5 Reasons Companies Fail in Launching New Products
Almost everyday weather you are driving down the road, in a local grocery store picking up a few things for dinner, or even sitting at home watching TV there is always a business trying to advertise there product to receive more sales. There are many reasons companies fail in launching new products. In having a successful product the needs of a precise protocol containing specific steps that identifies a well defined target market, specific customer’s needs, wants, and preferences; and what the product will be and do to satisfy customers. There are marketing reasons for new product failures that are factors from marketing and nonmarketing problems. Let’s look at 5 important reasons.
- Insignificant point of difference
General Mills launched “Fingos” in the mid 1990’s. It was suppose to be a product where you could snack on without milk but instead the consumers didn’t see it that way. The product failed due to the fact not having a difference between potato chips and popcorn.
2. No economical access to buyers
This video is the perfect example of why new product failure is super easy due to the fact of existing products taking up all the shelf space. If you do get the opportunity of shelf space in a store it could cost up to millions of dollars, even if after spending millions your product is not guaranteed in making any profit. Your product must displace an existing product.Failure to meet enough sales for a requirement could get your product thrown off the shelves.
3. Not satisfying customer wants and needs
Just like any company they are looking to expand and grow there company. Colgate thought it would become a great idea to create frozen dinners. It didn’t grab alot of customers attention due to fact when you hear the word “Colgate” you think of toothpaste or mouth wash not frozen dinners. Many found it unappetizing.
4. Bad timing
Timing in launching a product could be just as crucial as product quality. The success of your product depends on the demands of the market at the time. Companies try to launch new products in the market that are similar to each other which is just gonna make customer choose of which is better. For example the Zune Vs Apple Ipod. Zune launched no longer after Apple but customers preferred Apple due to the fact it had more features.
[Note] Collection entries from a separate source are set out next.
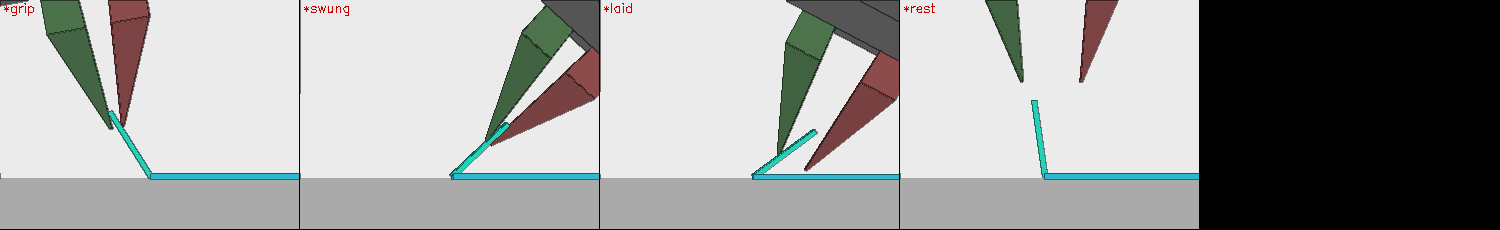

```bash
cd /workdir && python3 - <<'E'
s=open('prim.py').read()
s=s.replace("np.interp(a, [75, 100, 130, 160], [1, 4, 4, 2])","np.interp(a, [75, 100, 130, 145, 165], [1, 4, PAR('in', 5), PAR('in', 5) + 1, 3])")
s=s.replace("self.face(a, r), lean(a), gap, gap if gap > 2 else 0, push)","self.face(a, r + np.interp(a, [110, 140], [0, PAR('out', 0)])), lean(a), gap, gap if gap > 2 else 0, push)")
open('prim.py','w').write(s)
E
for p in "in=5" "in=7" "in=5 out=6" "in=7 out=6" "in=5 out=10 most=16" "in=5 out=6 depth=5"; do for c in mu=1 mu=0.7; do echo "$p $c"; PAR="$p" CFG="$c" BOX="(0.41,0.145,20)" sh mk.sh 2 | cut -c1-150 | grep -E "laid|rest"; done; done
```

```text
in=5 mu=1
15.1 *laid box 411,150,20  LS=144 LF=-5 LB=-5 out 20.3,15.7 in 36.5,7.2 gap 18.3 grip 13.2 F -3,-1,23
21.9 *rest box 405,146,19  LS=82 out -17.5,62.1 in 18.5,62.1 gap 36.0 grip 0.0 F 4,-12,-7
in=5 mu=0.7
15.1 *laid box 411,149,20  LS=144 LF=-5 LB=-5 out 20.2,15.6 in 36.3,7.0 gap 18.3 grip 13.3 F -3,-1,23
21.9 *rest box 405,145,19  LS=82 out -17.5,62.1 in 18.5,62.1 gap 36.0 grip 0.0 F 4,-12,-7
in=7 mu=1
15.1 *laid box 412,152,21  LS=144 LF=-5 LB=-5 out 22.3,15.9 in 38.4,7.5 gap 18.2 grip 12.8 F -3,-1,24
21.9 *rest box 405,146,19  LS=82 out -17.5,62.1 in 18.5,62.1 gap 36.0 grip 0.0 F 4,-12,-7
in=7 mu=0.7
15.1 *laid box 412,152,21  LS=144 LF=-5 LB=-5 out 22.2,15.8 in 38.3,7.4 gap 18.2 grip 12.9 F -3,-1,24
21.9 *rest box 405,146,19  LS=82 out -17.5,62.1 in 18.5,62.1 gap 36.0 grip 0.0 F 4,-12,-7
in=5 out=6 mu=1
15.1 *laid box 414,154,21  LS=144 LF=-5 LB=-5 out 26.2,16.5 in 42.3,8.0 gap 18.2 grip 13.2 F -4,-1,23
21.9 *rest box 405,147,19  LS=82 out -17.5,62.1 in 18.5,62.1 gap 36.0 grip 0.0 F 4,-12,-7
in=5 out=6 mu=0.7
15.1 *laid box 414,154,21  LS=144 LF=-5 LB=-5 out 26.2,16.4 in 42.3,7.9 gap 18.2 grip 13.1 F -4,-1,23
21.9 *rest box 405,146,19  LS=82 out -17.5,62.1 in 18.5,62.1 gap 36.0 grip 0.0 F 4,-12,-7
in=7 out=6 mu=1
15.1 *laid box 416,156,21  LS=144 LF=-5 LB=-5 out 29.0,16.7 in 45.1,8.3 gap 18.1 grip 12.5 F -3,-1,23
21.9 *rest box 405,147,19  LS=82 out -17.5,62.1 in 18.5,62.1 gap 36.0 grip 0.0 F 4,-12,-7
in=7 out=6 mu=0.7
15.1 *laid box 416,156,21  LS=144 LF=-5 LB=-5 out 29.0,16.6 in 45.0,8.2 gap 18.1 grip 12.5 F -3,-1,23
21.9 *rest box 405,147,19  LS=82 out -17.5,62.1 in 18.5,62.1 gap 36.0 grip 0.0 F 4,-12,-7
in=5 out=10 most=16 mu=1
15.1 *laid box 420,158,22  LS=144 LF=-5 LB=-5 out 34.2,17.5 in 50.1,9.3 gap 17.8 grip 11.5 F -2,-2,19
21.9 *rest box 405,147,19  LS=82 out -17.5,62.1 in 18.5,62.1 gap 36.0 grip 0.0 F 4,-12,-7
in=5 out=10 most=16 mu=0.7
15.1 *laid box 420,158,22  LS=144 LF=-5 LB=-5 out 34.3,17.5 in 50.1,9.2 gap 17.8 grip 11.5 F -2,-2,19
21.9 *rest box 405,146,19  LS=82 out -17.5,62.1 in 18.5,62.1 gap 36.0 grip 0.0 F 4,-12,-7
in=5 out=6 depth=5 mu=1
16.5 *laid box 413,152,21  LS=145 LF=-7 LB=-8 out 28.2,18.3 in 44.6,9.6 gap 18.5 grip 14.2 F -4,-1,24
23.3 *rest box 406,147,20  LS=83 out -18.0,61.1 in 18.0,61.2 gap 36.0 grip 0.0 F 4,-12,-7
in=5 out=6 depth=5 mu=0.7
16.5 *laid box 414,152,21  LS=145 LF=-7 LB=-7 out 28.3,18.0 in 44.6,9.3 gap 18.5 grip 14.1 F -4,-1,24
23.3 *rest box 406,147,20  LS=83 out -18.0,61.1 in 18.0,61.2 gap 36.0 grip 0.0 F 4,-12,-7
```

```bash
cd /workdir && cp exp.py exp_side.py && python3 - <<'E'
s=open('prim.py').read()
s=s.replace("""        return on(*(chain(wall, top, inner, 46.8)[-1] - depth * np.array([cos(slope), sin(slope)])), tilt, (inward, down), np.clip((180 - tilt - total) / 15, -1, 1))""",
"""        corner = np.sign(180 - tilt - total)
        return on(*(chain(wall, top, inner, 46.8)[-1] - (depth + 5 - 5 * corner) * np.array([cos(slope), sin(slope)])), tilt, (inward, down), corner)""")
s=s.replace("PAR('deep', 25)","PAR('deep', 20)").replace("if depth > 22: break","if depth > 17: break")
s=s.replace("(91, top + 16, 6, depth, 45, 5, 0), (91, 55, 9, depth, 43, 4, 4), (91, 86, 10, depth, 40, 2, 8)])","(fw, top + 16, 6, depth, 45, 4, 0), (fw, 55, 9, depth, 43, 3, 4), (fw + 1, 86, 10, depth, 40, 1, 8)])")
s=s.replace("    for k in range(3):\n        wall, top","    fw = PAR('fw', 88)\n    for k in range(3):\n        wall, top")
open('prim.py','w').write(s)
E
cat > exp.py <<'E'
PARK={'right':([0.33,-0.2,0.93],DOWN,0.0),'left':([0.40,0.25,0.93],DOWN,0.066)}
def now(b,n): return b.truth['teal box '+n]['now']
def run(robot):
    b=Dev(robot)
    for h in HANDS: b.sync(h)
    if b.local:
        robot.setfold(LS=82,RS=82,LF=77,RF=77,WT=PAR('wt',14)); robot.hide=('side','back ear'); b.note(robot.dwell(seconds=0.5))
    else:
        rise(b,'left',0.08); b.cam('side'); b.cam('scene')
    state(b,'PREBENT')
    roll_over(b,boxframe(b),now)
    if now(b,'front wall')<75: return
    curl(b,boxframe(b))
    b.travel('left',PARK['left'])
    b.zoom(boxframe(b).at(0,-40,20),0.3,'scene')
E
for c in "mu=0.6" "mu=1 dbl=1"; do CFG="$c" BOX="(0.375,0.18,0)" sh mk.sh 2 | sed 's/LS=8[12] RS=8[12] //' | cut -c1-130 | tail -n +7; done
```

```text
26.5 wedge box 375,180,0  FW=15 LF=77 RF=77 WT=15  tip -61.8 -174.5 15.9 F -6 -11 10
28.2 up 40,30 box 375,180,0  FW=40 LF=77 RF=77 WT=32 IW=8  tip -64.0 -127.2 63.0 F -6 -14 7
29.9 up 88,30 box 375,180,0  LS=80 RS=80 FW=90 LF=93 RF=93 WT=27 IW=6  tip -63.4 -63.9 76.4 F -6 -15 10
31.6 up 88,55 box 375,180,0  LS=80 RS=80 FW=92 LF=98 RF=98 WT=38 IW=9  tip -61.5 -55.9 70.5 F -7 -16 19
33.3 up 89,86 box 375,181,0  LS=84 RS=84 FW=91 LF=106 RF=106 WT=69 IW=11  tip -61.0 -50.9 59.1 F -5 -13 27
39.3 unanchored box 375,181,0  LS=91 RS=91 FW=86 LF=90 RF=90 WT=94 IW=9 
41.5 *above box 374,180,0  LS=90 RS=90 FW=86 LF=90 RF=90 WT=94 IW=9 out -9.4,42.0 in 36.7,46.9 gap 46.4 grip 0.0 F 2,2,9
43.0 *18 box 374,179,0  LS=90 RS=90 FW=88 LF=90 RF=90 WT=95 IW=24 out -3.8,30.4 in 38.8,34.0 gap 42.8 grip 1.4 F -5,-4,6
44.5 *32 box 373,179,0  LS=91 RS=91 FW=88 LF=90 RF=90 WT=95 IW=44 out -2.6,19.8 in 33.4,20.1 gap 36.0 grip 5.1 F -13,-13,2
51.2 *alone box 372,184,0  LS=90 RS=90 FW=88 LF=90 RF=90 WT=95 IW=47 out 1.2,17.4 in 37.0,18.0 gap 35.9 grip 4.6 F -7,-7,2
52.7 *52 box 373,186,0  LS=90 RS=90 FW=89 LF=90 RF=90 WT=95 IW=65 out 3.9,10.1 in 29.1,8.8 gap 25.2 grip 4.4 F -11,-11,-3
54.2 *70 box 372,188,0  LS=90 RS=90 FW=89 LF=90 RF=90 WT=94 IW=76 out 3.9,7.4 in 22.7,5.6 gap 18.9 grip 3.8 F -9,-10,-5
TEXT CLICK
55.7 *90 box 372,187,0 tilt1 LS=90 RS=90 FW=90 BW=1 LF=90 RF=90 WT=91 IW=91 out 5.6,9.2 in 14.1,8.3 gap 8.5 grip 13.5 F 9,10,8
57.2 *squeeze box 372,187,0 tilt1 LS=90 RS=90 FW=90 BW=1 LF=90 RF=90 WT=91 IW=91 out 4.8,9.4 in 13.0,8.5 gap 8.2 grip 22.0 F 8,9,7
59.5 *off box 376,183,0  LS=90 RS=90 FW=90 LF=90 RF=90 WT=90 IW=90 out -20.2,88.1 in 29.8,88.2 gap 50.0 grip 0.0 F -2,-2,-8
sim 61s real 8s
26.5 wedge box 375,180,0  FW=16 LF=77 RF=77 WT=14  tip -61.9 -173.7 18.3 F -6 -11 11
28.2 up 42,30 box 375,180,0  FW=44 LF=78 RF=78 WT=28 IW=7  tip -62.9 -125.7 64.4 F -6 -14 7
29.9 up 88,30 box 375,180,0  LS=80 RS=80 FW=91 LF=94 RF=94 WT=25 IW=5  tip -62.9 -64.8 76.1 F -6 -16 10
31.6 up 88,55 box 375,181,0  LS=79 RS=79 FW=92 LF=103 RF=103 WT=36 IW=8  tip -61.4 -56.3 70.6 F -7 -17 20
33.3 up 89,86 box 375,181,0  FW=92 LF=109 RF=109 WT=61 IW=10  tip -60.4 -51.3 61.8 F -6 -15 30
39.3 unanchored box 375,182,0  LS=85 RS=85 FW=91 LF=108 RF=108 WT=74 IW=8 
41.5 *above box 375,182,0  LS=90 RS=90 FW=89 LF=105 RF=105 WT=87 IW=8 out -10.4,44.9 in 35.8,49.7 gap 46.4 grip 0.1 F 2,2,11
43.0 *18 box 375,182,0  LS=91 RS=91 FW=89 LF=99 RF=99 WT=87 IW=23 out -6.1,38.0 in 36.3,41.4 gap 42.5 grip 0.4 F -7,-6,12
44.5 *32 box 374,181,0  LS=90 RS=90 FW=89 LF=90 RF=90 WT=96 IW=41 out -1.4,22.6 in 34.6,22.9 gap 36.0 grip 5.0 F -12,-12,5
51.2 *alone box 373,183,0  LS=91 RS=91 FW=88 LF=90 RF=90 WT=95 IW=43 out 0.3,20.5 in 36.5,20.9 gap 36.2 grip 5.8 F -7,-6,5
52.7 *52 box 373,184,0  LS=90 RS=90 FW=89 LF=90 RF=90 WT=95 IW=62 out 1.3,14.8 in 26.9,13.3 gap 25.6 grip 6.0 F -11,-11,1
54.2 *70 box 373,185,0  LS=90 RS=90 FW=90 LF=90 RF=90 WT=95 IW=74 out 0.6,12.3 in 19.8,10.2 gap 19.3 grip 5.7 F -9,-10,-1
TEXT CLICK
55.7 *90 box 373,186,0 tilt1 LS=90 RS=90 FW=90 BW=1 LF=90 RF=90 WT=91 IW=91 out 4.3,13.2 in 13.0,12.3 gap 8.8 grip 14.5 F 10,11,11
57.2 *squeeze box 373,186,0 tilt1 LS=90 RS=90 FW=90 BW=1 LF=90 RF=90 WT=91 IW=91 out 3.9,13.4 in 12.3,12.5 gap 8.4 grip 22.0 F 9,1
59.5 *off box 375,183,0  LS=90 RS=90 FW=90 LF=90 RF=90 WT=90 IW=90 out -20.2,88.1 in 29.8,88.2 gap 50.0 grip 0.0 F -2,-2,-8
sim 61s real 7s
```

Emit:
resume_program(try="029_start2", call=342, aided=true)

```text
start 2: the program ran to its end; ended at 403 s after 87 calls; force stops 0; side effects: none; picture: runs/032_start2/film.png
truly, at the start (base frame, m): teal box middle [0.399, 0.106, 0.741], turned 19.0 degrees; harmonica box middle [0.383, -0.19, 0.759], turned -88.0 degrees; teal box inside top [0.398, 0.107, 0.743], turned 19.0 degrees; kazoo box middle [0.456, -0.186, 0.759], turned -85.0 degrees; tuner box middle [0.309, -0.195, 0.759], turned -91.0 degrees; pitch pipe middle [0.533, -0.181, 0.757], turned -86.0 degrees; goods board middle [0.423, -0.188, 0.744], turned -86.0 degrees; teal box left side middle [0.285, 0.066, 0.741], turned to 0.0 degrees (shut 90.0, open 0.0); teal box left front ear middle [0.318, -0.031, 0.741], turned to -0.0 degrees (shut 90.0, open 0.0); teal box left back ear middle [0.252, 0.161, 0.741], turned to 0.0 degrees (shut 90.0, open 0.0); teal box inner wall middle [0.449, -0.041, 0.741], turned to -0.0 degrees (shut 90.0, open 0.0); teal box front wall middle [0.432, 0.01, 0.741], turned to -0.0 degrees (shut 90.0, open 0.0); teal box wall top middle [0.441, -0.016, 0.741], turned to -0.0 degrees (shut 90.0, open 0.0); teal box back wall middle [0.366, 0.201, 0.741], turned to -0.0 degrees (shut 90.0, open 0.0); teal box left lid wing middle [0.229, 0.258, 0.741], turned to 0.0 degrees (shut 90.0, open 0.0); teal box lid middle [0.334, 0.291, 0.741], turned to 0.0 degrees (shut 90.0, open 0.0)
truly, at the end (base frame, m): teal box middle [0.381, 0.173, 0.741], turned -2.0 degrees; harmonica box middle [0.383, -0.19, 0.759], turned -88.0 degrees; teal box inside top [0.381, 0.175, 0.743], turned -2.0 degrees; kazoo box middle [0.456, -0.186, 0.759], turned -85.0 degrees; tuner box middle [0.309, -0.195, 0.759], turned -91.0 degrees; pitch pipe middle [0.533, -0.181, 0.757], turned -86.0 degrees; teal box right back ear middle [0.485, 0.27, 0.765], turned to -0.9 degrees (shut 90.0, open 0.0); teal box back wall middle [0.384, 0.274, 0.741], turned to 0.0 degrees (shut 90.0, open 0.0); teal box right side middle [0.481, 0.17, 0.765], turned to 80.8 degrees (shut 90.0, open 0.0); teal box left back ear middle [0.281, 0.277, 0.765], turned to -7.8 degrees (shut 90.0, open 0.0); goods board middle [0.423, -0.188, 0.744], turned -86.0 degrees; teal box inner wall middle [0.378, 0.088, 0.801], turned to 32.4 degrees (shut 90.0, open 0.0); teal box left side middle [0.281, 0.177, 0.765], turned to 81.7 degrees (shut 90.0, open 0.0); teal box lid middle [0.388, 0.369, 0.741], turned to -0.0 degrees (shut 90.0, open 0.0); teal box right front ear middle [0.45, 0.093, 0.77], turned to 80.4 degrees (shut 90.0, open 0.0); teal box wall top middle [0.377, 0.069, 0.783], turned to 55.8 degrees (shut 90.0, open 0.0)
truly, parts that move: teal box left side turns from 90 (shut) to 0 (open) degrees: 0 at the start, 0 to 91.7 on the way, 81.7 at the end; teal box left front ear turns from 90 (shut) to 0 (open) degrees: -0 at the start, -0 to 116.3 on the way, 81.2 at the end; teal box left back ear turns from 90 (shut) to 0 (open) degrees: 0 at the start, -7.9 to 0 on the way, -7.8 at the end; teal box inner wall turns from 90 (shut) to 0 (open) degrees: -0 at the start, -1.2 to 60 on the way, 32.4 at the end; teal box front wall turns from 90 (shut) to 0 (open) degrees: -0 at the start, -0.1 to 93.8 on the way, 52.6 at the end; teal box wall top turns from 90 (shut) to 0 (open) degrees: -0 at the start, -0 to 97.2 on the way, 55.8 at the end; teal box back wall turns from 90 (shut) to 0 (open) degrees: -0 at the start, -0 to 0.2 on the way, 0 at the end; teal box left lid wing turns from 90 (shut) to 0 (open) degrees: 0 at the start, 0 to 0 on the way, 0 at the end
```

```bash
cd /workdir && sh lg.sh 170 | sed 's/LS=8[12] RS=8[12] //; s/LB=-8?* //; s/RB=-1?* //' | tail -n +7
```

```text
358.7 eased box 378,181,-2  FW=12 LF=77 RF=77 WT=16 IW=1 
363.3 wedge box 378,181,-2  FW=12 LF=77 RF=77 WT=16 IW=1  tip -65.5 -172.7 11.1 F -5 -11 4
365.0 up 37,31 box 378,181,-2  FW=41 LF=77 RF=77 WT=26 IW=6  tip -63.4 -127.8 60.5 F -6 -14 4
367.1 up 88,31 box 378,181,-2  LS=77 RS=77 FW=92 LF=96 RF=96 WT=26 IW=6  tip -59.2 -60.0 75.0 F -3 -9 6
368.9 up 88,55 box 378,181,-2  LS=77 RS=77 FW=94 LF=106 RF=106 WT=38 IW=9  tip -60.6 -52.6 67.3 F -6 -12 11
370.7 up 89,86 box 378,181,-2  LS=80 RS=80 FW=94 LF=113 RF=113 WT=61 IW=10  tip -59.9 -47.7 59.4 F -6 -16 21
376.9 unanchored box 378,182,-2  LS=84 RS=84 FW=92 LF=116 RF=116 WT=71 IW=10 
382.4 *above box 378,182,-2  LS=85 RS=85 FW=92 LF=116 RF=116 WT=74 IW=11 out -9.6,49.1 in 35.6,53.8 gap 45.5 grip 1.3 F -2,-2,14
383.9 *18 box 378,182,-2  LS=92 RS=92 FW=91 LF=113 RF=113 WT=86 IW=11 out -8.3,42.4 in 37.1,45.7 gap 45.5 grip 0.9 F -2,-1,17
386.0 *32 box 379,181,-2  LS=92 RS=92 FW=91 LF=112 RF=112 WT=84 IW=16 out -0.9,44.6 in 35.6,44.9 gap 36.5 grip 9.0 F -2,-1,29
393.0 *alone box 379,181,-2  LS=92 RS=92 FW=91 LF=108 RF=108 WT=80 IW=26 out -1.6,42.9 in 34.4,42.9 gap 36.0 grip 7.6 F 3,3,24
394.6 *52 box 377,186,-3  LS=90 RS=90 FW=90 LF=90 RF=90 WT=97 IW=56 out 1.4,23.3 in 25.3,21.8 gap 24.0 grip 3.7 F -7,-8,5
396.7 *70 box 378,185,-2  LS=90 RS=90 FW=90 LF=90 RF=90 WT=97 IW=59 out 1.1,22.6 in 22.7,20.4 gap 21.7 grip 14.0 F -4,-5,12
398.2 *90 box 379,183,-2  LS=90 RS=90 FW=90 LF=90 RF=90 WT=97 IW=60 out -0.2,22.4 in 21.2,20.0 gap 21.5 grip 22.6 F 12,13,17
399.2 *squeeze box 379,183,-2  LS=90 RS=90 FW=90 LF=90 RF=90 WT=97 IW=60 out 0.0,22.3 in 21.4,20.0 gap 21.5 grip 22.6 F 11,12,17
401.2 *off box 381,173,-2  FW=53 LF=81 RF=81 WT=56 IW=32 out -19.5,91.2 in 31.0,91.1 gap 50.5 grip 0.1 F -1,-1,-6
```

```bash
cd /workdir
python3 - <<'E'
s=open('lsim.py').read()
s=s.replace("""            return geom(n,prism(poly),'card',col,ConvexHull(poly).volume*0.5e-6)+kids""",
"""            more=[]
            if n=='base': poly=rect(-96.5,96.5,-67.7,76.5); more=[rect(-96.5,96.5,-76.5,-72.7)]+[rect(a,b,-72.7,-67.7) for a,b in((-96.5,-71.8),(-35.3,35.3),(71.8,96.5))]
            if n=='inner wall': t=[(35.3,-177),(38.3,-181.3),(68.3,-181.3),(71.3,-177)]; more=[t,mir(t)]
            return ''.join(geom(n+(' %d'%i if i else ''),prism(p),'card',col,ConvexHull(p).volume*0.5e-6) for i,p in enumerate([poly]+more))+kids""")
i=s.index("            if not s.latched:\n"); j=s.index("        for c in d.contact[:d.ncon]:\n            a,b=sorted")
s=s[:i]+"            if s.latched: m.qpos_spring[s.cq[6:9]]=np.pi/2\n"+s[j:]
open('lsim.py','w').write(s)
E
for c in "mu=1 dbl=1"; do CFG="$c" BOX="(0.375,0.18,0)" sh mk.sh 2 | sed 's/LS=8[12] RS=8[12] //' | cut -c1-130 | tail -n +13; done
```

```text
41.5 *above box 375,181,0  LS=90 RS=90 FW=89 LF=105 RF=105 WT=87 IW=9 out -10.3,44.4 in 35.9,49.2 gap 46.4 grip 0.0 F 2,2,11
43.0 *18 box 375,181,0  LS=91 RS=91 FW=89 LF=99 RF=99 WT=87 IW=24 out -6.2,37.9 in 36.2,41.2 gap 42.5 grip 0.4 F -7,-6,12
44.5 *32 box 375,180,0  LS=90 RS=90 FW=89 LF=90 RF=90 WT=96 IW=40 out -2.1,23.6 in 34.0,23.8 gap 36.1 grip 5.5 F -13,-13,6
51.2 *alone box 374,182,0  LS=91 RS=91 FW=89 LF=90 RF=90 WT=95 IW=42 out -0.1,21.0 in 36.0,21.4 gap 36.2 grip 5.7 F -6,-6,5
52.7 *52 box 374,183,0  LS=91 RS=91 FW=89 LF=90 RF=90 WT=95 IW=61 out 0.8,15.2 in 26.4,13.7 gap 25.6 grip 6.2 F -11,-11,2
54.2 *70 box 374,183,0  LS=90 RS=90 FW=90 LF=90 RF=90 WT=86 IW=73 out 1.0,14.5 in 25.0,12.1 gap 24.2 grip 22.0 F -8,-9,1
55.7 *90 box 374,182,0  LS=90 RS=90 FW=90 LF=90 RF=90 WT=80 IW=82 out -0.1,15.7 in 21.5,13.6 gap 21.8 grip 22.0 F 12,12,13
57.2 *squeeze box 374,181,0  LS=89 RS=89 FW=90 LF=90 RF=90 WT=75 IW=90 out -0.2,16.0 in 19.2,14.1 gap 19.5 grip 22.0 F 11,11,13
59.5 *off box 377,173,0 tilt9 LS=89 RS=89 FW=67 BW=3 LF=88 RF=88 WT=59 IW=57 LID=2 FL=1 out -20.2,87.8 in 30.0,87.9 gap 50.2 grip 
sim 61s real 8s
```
5. Poor execution of the marketing mix: brand name, package, price, promotion, and distribution
This video is a great example of poor execution. Many marketing mixed pricing and promotions are found in cell phone companies. I don’t know about anyone else but I think cell phone companies are robbing everyone blind. They grasp your attention with promotions that only last up to a certain amount of time and once that time is up they raise your pricing up. If you are one of the unlucky ones there is nothing you can do, due to the fact you signed a contract. Not only that the hidden fees starts to add up.